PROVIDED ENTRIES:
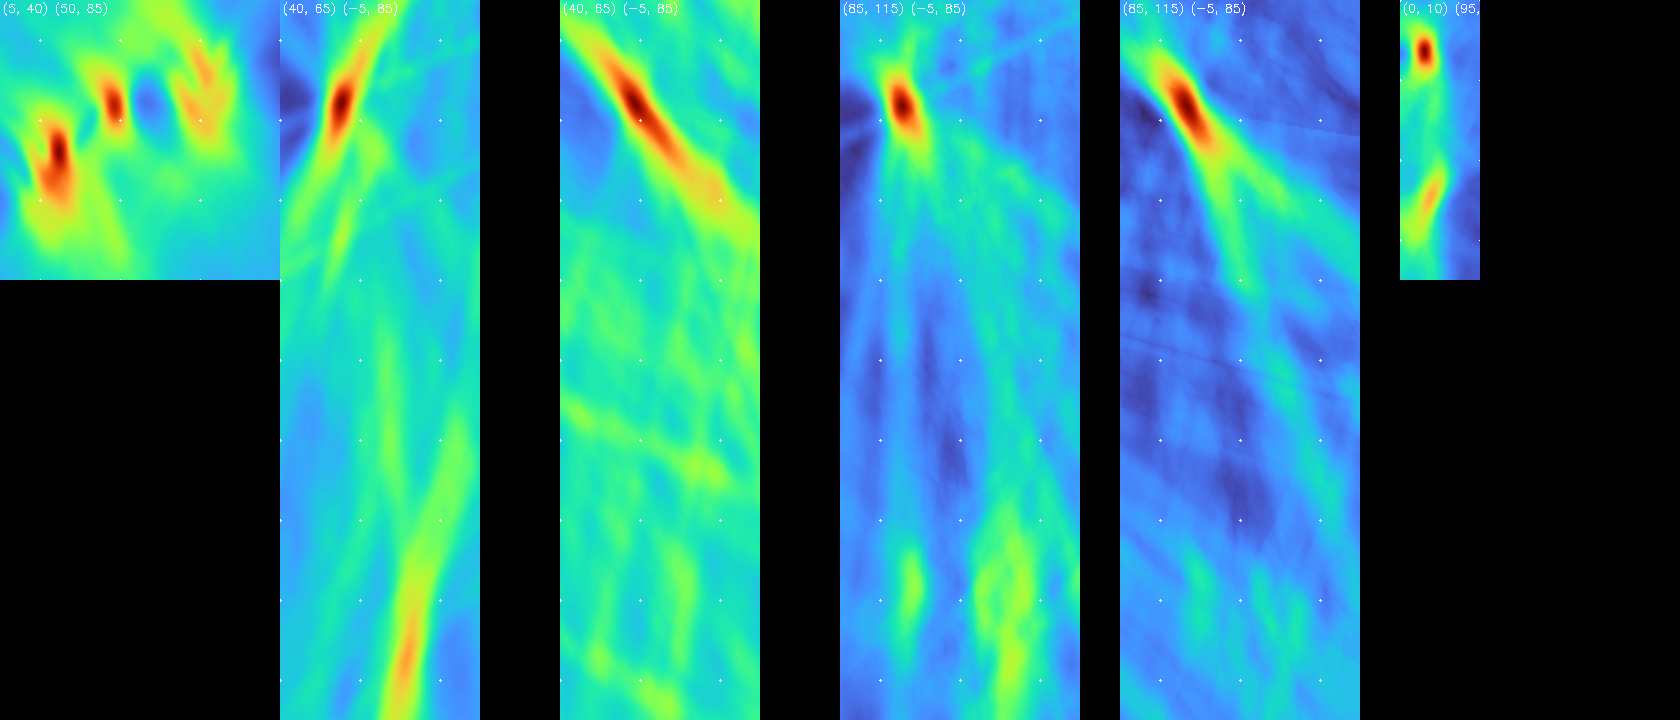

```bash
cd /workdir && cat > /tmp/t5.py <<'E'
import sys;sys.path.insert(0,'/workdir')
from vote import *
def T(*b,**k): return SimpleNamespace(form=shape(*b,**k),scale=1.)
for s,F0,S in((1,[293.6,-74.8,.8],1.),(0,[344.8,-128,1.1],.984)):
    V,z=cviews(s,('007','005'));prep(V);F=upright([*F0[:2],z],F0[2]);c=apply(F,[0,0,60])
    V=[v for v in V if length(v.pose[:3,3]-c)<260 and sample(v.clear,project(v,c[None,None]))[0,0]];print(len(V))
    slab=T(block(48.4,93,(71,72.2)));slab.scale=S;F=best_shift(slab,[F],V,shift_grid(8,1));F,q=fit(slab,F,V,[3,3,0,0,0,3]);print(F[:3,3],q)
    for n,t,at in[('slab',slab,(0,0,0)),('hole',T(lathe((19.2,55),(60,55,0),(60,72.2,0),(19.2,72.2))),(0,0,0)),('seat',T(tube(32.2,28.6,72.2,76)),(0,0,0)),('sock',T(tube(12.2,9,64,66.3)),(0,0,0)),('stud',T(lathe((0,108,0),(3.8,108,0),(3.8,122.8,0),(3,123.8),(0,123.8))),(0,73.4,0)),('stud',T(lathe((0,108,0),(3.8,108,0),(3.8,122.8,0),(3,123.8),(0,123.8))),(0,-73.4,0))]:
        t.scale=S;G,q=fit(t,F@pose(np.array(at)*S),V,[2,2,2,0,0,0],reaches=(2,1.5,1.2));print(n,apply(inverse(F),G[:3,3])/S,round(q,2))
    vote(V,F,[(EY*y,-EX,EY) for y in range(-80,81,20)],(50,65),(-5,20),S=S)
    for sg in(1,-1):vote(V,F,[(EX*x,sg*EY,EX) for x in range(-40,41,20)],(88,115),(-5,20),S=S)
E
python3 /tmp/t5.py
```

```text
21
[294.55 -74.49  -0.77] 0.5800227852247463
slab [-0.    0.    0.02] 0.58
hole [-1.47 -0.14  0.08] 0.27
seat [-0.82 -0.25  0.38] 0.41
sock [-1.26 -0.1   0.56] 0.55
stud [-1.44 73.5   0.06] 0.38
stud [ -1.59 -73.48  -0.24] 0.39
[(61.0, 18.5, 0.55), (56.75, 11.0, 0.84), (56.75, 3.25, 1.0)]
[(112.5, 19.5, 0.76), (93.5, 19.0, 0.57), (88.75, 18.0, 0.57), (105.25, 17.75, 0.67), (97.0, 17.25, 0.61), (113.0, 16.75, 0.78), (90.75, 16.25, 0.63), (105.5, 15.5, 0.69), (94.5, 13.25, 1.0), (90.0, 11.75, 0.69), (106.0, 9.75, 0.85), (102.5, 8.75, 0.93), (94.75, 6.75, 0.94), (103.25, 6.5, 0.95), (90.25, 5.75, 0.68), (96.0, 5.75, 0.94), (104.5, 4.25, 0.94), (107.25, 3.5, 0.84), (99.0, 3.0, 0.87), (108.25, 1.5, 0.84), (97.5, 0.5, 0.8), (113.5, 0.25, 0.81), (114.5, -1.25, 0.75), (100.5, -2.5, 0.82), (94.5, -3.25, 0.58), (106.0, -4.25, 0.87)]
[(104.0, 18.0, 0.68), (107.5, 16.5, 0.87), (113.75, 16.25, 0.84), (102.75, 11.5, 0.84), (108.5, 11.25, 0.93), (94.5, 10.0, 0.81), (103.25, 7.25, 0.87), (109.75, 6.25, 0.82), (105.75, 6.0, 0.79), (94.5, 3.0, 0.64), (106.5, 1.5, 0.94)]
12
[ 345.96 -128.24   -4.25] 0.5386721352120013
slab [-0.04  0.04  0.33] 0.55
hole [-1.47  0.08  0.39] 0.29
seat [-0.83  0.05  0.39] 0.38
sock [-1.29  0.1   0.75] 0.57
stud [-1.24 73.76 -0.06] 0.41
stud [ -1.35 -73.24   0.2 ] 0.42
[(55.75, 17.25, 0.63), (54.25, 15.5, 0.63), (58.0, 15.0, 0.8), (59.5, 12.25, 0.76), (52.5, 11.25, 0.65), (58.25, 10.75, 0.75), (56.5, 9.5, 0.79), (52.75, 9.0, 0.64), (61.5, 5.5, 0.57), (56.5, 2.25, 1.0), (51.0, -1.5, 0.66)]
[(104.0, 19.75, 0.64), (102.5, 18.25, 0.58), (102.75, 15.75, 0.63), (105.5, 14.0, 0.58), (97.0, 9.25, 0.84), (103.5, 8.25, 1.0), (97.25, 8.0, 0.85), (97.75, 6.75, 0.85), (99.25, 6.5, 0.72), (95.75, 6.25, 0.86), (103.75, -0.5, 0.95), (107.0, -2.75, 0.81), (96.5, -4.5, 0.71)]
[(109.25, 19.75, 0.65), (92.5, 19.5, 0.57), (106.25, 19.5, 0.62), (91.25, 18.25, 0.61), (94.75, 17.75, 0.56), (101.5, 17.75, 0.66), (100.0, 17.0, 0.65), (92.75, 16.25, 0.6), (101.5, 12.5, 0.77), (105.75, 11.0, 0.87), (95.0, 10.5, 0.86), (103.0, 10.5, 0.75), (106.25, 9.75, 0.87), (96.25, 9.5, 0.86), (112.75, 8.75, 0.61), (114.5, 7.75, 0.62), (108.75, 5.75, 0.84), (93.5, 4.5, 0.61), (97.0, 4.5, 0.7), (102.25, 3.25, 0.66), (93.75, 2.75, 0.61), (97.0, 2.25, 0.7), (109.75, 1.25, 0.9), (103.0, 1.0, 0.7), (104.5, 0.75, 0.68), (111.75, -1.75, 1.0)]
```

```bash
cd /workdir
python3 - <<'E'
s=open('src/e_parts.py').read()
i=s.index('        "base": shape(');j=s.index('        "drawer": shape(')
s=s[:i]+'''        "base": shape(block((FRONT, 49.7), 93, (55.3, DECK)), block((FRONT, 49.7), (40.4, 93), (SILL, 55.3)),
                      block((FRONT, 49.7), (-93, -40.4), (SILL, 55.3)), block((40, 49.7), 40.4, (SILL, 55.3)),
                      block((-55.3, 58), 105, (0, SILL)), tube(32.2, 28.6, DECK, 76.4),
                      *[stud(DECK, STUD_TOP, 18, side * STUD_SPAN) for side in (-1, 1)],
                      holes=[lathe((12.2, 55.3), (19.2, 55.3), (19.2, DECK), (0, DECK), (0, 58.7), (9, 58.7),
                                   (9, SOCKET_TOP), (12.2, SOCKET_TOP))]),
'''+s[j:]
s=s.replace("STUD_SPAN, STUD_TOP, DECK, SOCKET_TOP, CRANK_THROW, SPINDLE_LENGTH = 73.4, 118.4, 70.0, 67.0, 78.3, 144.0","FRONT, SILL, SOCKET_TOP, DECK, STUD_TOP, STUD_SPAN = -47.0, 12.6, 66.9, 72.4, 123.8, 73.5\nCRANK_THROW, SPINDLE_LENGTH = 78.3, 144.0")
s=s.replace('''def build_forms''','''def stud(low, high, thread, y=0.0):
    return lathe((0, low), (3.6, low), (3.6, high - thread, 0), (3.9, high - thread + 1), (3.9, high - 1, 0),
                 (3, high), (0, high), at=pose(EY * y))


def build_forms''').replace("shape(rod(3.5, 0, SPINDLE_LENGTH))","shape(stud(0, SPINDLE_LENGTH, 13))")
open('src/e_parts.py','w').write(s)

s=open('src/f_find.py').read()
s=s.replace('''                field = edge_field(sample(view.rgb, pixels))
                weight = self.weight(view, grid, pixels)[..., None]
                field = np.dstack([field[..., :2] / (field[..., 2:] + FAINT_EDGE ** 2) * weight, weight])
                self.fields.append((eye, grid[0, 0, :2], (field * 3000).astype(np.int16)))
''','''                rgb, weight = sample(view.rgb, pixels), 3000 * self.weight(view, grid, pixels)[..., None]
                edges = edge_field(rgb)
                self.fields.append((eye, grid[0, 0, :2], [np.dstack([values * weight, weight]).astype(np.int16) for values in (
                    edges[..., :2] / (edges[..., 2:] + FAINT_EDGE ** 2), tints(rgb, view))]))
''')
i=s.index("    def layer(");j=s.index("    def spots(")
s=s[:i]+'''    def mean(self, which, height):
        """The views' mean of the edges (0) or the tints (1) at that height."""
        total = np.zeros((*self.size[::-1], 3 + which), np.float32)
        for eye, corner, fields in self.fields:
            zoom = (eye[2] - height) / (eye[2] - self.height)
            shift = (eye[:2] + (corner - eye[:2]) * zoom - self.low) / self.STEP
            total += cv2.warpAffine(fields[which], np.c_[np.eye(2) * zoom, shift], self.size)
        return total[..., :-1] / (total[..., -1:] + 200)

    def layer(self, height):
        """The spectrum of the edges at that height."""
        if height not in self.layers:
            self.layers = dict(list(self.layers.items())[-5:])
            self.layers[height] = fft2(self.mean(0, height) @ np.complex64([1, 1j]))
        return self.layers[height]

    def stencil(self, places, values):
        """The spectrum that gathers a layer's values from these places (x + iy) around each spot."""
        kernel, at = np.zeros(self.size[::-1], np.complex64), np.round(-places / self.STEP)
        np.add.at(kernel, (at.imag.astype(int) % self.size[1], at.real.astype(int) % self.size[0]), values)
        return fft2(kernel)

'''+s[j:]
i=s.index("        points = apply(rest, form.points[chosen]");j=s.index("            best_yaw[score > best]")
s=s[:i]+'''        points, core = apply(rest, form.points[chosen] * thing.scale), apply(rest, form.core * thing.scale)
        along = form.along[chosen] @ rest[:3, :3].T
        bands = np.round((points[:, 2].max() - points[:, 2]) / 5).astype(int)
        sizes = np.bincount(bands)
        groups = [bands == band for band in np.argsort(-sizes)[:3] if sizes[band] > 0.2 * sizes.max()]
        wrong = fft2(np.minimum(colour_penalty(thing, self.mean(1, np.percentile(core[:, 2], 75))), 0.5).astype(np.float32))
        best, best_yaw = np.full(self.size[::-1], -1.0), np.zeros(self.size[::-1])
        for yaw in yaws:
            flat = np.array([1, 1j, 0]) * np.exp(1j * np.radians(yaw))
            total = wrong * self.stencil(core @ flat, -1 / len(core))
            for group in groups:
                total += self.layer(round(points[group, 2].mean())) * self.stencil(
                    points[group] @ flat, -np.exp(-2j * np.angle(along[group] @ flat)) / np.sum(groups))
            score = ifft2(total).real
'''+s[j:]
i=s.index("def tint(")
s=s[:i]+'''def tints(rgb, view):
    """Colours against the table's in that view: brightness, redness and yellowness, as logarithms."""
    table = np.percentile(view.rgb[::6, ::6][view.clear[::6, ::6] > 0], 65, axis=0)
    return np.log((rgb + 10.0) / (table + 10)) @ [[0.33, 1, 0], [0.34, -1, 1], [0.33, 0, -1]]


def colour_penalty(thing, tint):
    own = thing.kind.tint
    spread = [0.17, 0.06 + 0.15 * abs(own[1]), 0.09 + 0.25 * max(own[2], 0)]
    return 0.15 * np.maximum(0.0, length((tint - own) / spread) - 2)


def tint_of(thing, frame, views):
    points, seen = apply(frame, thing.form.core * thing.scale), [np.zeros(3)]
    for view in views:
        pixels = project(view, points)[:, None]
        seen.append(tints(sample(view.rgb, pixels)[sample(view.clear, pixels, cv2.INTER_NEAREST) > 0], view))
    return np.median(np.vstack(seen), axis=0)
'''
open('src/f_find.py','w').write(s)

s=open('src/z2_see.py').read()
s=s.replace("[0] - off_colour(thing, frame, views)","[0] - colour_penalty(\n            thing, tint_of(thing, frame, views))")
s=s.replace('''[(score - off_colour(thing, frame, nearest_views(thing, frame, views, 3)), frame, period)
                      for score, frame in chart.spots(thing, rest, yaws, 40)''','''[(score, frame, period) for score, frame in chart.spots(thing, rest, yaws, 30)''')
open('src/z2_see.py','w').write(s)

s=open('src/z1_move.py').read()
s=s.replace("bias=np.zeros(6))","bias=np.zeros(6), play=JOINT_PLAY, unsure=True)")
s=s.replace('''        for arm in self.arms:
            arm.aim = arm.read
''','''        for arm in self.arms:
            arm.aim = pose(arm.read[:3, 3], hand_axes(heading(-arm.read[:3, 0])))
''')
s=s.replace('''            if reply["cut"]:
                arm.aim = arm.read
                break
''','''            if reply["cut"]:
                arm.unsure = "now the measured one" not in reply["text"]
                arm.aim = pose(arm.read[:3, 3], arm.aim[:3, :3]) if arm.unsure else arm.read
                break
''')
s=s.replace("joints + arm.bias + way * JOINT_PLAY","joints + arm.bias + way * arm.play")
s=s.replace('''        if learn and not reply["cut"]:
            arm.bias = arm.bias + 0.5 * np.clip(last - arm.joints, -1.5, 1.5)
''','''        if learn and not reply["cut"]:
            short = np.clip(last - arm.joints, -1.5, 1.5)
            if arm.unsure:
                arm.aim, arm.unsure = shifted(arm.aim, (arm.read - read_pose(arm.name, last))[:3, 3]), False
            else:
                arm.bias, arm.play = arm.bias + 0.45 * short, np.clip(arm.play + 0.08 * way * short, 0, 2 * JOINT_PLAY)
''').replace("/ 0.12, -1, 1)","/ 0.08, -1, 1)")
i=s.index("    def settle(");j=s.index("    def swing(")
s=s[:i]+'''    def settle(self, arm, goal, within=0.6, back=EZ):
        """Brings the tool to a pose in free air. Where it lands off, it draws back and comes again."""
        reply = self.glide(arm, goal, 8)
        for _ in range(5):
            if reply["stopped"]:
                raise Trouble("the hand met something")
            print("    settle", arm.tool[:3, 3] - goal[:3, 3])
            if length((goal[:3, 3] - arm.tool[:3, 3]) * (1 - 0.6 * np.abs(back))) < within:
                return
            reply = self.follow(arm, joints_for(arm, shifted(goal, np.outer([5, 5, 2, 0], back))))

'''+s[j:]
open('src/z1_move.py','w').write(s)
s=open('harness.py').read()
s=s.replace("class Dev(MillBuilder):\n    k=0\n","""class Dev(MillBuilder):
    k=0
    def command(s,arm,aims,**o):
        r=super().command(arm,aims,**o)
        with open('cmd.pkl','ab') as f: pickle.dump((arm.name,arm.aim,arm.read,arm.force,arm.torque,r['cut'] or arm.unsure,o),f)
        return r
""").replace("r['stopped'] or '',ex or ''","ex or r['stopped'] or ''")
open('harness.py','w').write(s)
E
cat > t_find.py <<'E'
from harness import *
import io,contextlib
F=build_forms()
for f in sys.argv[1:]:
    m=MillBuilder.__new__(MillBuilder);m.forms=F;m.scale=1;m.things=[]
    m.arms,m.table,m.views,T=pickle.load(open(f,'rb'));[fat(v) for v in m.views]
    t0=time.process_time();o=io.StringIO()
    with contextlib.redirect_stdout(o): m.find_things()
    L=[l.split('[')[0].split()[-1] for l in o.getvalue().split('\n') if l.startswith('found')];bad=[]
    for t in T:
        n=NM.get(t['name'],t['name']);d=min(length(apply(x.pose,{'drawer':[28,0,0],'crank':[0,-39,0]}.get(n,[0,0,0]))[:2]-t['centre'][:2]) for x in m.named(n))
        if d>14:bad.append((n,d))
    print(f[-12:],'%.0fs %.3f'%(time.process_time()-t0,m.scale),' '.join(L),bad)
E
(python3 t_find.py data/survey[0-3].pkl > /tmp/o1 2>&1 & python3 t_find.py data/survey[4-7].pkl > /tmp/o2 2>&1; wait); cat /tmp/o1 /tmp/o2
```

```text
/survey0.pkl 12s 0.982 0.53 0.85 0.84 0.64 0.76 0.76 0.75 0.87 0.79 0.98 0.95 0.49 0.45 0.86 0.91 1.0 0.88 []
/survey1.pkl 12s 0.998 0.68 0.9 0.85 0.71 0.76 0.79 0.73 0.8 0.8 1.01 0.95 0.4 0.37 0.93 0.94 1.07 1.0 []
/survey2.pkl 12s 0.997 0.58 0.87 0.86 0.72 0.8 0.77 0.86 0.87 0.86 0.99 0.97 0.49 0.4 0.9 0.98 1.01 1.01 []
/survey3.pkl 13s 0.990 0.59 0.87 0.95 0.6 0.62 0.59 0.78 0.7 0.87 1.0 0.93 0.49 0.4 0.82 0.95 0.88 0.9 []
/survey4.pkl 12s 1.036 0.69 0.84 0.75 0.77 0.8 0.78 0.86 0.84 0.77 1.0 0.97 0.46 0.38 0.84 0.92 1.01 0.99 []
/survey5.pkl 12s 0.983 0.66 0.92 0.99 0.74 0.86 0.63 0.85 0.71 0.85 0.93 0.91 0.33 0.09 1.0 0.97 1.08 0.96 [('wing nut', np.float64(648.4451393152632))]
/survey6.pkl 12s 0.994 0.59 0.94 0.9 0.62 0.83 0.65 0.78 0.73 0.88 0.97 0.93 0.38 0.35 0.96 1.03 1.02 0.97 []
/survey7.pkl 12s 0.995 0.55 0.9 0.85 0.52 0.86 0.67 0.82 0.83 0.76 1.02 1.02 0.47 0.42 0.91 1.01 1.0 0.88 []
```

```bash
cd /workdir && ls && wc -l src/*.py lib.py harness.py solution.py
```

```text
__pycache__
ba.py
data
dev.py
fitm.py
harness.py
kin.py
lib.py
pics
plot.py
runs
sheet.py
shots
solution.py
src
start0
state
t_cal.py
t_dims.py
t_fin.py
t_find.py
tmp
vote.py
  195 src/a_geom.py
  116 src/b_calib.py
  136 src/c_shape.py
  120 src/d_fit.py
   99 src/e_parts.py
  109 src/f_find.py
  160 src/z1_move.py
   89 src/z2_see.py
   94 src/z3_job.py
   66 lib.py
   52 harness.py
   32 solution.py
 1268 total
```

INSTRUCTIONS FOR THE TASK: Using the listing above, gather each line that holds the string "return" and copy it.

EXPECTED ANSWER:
def T(*b,**k): return SimpleNamespace(form=shape(*b,**k),scale=1.)
    return lathe((0, low), (3.6, low), (3.6, high - thread, 0), (3.9, high - thread + 1), (3.9, high - 1, 0),
        return total[..., :-1] / (total[..., -1:] + 200)
        return self.layers[height]
        return fft2(kernel)
    return np.log((rgb + 10.0) / (table + 10)) @ [[0.33, 1, 0], [0.34, -1, 1], [0.33, 0, -1]]
    return 0.15 * np.maximum(0.0, length((tint - own) / spread) - 2)
    return np.median(np.vstack(seen), axis=0)
                return
        return r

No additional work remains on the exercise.